Ж. Дави упрекнул меня в скольжении от социологии к политической науке. Но имеет ли какой-то смысл различение этих двух дисциплин, если оставить в стороне разграничение между ними как учебными дисциплинами в университете? В возражении Дави верно то, что Монтескьё и Токвиль не порывают с традицией классической философии, даже если оба подчеркивают связь между социальным состоянием и политическим режимом, выявляют социальные условия [возникновения] и социальные последствия политического строя. В отличие от Конта и Дюркгейма, они не постулируют превосходства социального над политическим, в крайнем случае говорят о незначительности политического по сравнению с социальным. Отнюдь не случайно то, что ни Огюст Конт, ни Эмиль Дюркгейм не написали ничего важного о политике[165]
, в особенности о строе, который в их глазах соответствовал бы духу или требованиям современного общества. Именно потому, что предметом изучения у Токвиля в конечном счете была политика, ему еще есть что сказать нам.Следует ли противопоставлять Монтескьё — Токвиля, которые исследовали социальные условия [возникновения] и социальные последствия политического, Конту — Дюркгейму, исходившим из тотальности социального и лишь скромное место отводившим политическому? Возможно, но почему социологии следовало бы основываться на возведенных в ранг постулатов суждениях, без которых она якобы была бы немыслима как наука?
Моя заслуга, как я ее вижу, заключалась в утверждении, что социология необязательно предполагает социологистскую философию. Ошибка же моя состояла в том, что я не продолжил далее анализ и не занял позицию в споре о типах объяснения или о моделях общества. Все написанное мною об историческом понимании и историческом объяснении, о международных отношениях, о французском обществе или о способах развития исключало крайние формы детерминизма или функционализма. Мне следовало бы в Сорбонне или в Коллеж де Франс объясниться по поводу этих принципиальных разногласий.
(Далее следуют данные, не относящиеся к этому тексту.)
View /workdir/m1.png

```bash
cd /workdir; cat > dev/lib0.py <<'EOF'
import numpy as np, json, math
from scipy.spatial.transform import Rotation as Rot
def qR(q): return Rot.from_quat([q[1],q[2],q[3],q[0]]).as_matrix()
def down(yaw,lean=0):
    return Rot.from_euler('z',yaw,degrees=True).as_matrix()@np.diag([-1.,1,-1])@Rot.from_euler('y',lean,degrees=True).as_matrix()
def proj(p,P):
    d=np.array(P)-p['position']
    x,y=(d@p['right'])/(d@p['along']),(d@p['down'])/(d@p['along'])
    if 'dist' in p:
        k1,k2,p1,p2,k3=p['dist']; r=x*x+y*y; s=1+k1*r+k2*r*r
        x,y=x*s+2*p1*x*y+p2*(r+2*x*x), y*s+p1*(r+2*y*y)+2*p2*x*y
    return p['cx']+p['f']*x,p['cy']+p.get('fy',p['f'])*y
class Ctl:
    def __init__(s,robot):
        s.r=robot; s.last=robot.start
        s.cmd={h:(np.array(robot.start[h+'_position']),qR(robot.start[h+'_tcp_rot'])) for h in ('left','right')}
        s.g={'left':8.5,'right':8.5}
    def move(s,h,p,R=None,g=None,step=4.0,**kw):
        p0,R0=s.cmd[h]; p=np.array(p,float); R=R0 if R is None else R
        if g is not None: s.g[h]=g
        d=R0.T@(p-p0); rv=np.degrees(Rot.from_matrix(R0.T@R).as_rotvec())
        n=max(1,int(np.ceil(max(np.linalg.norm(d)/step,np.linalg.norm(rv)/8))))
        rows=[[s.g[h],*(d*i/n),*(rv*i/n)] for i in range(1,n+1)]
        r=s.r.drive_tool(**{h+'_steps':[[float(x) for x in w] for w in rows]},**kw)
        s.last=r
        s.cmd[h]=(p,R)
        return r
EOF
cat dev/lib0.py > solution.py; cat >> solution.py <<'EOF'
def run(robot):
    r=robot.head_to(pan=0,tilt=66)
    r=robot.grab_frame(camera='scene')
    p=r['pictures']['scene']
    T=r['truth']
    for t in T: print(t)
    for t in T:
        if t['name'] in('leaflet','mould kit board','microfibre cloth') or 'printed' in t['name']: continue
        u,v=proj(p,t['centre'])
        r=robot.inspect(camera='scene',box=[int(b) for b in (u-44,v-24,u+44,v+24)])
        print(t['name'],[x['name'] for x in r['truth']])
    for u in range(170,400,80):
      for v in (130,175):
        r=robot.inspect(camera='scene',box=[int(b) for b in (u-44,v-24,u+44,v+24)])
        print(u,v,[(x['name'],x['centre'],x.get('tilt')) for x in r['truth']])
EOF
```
С несколько большей долей неуверенности я ставлю себе в заслугу то, что под высокими сводами Сорбонны был эхом молвы на городской площади; я напомнил, цитируя доклад Хрущева, об аграрной коллективизации, о московских процессах. Три курса «Об индустриальном обществе», вызывающие у меня, к сожалению, грусть о книге, которую следовало бы написать, обеспечили неким инструментарием «господствующую идеологию». Что-то близкое себе находили в них те, кто приходил с марксистско-ленинских берегов. В этих лекциях обрисовывались рамки, внутри которых развертывалось идеологическое соревнование. В них ставилось больше вопросов, чем содержалось ответов. Несмотря ни на что, лекции предлагали студентам и всем образованным людям менее упрощенное, менее карикатурное видение развитых обществ, так называемых социалистических режимов и либеральных демократий, по сравнению с тем, какое давал марксизм-ленинизм.
Если не говорить об этих двух заслугах, то от меня ускользает существеннейшее. Пробудил ли я чьи-то умы? Помог ли я студентам прожить молодость и справиться со своими тревогами? Сколько из них сохранили память о моих лекциях и еще чувствуют, что извлекли из этих лекций больше того, что требуется для получения диплома, ныне достаточно обесцененного? Я ничего об этом не знаю и никогда не узнаю. Несомненно, мои друзья — Пьер Манан, Раймонда Мулен, Жан Бешлер, если называть лишь некоторых из самых близких, люди, очень непохожие один на другого и на меня, не стали бы отрицать, что сохранили в себе что-то от посещения моих семинаров и от наших бесед. Но что можно знать, если не ограничиваться этой небольшой группой? Французский преподаватель обращается к немой аудитории, которая держится настороже. Иногда он спрашивает себя, не следят ли слушатели за действиями оратора так, как в цирке — за движениями клоуна, идущего по проволоке. Французская аудитория, в особенности студенческая, всегда мне казалась одной из самых тяжелых, самых неблагодарных среди тех, с которыми я когда-либо встречался в мире.
Я прочитал десятки курсов или отдельных лекций на английском, на немецком языках. Если не говорить о нескольких особых случаях, мне никогда не было трудно завоевать аудиторию, почувствовать ее, так сказать, физически. Если вы прямо обращаетесь к слушателям — что я всегда делал, — а не читаете им или не воспроизводите по памяти заранее подготовленный текст, то легко угадываете их реакцию, понимаете, когда именно тема их утомляет, когда любопытство просыпается или когда они теряют нить рассуждения. Я почти всегда обнаруживал, что английские, американские, немецкие студенты симпатичны и, сверх всего, признательны. Свою благодарность они выражают с приветливостью и непосредственностью, которые всегда глубоко радовали меня, человека из Сорбонны.